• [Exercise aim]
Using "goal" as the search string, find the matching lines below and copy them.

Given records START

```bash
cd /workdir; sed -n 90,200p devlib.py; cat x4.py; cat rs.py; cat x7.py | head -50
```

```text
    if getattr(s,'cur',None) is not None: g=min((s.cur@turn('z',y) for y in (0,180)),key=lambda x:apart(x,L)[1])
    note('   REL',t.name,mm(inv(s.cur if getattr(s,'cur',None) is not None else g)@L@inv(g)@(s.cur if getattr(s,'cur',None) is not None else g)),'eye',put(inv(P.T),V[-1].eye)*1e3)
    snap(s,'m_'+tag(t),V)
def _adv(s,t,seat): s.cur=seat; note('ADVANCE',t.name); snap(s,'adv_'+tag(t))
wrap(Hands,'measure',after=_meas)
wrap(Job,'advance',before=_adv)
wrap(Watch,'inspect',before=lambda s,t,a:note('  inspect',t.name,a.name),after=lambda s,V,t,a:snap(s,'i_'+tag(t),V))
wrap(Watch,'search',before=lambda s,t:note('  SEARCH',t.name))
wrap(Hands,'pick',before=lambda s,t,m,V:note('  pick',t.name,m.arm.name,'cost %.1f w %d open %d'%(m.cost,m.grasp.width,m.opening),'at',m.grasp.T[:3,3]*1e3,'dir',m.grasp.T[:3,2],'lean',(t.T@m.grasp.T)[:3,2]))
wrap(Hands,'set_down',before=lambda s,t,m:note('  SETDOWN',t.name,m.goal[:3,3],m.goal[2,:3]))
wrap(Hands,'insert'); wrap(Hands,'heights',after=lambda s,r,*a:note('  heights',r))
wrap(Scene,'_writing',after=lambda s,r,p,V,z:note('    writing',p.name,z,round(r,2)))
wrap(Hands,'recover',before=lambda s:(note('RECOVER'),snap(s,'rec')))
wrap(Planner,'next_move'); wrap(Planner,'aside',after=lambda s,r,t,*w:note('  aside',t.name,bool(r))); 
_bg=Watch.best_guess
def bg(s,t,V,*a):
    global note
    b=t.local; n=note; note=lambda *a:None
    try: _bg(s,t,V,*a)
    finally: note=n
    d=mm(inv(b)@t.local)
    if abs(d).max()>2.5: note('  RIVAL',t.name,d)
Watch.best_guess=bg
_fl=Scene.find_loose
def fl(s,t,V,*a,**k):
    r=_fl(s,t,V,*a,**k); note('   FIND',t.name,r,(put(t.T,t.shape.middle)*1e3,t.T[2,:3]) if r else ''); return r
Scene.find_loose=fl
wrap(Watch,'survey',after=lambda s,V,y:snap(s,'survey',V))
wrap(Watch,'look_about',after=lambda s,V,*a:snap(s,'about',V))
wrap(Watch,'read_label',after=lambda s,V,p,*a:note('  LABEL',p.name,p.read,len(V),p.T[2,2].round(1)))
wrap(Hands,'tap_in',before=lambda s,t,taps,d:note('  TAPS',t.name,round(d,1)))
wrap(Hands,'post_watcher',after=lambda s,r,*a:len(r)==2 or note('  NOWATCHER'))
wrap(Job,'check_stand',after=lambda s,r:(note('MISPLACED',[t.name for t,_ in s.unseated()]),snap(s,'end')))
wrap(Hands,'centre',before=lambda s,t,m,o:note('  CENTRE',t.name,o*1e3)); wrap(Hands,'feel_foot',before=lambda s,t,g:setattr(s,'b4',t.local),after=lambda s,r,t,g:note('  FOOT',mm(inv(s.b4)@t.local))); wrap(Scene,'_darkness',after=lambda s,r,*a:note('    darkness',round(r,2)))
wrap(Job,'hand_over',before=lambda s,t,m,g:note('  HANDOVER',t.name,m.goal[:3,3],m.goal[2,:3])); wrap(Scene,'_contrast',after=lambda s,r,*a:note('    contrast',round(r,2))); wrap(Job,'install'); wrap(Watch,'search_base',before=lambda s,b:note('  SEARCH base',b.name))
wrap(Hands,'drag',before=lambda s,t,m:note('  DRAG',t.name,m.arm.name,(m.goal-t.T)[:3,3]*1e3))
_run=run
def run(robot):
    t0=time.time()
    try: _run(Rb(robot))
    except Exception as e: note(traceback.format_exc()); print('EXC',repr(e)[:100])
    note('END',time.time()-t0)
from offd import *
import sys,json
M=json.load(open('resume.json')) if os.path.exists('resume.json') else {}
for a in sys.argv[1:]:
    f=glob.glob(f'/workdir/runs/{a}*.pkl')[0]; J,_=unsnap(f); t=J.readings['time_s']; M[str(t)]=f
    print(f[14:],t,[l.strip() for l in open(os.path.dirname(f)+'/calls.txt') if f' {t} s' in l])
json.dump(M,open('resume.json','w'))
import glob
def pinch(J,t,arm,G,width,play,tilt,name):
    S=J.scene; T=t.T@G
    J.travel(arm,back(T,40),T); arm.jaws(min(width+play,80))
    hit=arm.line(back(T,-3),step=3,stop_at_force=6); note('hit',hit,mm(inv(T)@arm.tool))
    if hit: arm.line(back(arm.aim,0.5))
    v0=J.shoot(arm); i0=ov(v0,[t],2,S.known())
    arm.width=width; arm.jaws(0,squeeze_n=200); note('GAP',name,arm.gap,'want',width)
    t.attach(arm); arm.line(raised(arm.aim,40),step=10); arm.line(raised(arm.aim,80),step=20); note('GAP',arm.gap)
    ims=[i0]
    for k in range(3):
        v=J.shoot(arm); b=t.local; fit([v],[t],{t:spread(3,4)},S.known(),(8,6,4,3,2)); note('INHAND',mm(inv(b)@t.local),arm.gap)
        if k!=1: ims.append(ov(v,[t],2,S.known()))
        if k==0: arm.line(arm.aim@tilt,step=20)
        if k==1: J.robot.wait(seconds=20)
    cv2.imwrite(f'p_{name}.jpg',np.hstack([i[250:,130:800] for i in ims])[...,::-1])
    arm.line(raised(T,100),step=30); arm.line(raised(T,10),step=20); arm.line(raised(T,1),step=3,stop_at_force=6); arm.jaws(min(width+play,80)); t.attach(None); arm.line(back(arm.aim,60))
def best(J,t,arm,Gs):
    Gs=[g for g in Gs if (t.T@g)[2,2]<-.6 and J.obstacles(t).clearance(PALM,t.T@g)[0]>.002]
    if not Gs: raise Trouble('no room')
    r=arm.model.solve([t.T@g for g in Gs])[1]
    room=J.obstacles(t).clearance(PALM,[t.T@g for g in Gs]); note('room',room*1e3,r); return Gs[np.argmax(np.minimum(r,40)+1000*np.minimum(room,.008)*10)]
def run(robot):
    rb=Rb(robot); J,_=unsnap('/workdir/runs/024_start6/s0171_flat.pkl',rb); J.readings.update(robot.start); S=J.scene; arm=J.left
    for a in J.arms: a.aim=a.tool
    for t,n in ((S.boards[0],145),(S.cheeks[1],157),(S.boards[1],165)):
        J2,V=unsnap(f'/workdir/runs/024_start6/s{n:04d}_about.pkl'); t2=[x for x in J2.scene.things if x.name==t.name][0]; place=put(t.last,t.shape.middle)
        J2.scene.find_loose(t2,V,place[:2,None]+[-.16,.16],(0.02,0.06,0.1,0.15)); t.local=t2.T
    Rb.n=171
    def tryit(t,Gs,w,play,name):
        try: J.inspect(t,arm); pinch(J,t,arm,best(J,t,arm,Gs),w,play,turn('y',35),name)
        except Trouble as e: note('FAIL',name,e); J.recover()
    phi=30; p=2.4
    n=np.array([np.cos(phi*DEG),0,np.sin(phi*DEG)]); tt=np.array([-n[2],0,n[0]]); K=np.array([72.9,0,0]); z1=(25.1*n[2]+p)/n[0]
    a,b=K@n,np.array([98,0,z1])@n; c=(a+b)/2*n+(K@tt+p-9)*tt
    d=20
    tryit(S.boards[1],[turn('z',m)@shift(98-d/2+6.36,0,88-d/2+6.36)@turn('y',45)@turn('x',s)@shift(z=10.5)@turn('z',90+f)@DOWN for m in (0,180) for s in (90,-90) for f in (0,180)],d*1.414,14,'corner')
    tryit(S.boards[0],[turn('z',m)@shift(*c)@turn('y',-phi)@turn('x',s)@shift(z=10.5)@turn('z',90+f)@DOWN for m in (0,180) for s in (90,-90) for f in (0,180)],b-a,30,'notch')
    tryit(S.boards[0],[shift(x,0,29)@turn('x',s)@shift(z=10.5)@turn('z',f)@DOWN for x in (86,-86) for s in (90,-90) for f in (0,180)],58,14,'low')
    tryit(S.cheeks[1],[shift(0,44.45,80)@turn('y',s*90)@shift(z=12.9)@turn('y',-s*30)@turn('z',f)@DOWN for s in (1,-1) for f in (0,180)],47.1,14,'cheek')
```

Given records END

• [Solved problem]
wrap(Hands,'set_down',before=lambda s,t,m:note('  SETDOWN',t.name,m.goal[:3,3],m.goal[2,:3]))
wrap(Job,'hand_over',before=lambda s,t,m,g:note('  HANDOVER',t.name,m.goal[:3,3],m.goal[2,:3])); wrap(Scene,'_contrast',after=lambda s,r,*a:note('    contrast',round(r,2))); wrap(Job,'install'); wrap(Watch,'search_base',before=lambda s,b:note('  SEARCH base',b.name))
wrap(Hands,'drag',before=lambda s,t,m:note('  DRAG',t.name,m.arm.name,(m.goal-t.T)[:3,3]*1e3))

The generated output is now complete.